Une société de courtage en assurances lui conseille de placer le fonds dans une police vie branche 23.

Monsieur traite avec l’administrateur de la société de courtage.

Six ans plus tard, Monsieur veut racheter son contrat et apprend que la valeur est de 3.640 €.

Il invoque la responsabilité du courtier pour manquement à son devoir d’information.

Le tribunal condamne la société de courtage mais pas l’administrateur.

En effet, comme mandataire de la société de courtage, la responsabilité de l’administrateur ne pouvait être retenue.

C’est la question bien connue du concours de responsabilité.

En appel, l’administrateur, la société de courtage et l’assureur en RC professionnelle de la société de courtage sont condamnés.

La Cour de cassation va casser l’arrêt (16 mars 2018, rôle n° C.17.0200.F, www.juridat.be) concernant l’administrateur.

«  Le mandataire, qui, agissant dans le cadre de son mandat commet une faute, ne peut être déclaré responsable à l’égard du tiers contractant que si cette  faute constitue un manquement à l’obligation générale de prudence. »

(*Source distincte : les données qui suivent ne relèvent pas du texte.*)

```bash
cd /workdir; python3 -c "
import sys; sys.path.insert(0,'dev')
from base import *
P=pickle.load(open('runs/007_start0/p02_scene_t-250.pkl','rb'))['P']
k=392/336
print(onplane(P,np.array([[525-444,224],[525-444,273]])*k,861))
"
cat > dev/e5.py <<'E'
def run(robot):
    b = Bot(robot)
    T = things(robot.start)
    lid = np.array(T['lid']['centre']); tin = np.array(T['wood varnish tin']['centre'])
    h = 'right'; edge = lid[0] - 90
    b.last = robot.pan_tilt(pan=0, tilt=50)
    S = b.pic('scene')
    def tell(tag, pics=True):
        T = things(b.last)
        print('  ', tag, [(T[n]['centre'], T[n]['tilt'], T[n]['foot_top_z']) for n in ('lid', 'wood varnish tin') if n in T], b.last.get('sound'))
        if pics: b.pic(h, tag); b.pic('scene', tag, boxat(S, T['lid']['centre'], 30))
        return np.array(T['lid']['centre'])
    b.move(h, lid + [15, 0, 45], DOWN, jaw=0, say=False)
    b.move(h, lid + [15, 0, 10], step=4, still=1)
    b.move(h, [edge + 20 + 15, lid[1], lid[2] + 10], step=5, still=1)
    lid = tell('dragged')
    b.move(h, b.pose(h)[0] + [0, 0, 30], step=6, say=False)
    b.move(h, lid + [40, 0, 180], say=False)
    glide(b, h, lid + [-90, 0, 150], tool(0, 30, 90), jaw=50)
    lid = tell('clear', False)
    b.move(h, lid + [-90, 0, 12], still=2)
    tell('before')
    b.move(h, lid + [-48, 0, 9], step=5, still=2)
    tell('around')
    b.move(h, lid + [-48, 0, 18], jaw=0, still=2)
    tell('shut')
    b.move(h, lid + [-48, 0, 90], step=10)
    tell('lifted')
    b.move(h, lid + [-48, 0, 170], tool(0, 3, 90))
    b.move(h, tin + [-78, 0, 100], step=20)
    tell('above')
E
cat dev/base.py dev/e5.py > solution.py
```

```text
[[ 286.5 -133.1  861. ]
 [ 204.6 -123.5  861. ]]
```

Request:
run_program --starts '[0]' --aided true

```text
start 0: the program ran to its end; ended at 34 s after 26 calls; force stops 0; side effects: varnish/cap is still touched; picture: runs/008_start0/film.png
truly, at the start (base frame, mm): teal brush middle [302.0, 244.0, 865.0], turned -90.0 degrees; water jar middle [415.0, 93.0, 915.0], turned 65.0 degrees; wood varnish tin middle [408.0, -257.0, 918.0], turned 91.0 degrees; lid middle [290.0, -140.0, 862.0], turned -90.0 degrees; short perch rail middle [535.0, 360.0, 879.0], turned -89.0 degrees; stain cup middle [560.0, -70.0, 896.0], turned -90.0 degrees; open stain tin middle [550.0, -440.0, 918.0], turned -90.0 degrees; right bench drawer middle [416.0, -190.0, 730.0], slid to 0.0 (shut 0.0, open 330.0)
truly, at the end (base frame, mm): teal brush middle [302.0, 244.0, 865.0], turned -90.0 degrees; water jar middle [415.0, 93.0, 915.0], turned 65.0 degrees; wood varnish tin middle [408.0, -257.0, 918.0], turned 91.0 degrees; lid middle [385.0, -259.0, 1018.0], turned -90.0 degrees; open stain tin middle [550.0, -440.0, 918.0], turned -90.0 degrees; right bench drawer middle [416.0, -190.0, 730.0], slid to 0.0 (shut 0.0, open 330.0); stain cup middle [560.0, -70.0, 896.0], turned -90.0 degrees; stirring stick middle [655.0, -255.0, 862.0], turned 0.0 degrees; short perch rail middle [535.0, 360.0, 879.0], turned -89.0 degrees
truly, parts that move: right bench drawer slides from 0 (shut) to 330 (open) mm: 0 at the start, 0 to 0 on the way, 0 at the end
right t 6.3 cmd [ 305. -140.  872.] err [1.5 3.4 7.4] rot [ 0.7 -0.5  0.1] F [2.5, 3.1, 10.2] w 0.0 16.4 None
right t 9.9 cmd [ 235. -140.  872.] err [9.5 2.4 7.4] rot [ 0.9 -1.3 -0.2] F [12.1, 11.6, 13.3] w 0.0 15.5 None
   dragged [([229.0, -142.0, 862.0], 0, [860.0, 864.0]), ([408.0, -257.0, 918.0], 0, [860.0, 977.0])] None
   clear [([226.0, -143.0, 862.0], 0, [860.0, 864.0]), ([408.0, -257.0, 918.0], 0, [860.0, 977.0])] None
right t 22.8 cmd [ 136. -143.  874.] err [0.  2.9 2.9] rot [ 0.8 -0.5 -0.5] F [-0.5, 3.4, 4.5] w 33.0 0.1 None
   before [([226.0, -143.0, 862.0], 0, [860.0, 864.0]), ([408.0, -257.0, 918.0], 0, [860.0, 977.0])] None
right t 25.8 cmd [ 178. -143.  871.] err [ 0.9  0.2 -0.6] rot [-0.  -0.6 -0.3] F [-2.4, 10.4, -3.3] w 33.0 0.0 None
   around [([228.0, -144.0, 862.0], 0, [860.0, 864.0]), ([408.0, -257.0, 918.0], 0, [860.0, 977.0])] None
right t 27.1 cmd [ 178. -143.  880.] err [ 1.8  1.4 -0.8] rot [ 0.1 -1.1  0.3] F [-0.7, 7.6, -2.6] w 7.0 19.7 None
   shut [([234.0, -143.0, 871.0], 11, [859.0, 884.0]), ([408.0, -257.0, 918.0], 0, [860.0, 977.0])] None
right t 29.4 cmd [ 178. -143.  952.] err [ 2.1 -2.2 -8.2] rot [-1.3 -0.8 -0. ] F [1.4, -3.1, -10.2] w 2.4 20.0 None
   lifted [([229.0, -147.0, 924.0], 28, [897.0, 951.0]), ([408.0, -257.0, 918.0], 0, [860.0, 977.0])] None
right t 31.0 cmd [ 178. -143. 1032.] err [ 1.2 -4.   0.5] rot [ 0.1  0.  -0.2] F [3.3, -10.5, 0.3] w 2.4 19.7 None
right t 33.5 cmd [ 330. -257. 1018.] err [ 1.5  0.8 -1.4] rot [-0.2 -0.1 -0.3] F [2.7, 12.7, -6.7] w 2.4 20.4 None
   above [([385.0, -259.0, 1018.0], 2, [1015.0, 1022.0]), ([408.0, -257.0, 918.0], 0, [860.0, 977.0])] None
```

Le juge d’appel avait posé que « le mandataire peut encourir une responsabilité personnelle s’il commet une culpa in contrahendo, faute précontractuelle au cours des négociations devant conduire à la conclusion d’un contrat ».

Non, dit la Cour de cassation :

« L’arrêt, qui retient ainsi l’existence d’une faute extracontractuelle [de l’administrateur] au motif que le manquement à son obligation d’information et de conseil précède la conclusion du contrat d’assurance entre un tiers et [l’investisseur], alors qu’il constitue l’inexécution d’une obligation du contrat de courtage conclu entre son mandant et [l’investisseur], viole les articles 1382 et 1383 du Code civil. » 

C’est encore un arrêt sur le concours de responsabilité en matière de responsabilité d’administrateur.

Celui-ci n’est responsable de la faute contractuelle de la société que s’il a commis en représentant la société dans un contrat une faute qui constitue aussi un manquement à l’obligation générale de prudence qui existerait indépendamment du contrat.

C’est pourquoi on a pu parler de l’immunité de l’agent d’exécution.

L’intérêt de cet arrêt est que la théorie du concours de responsabilité est appliqué au stade précontractuel.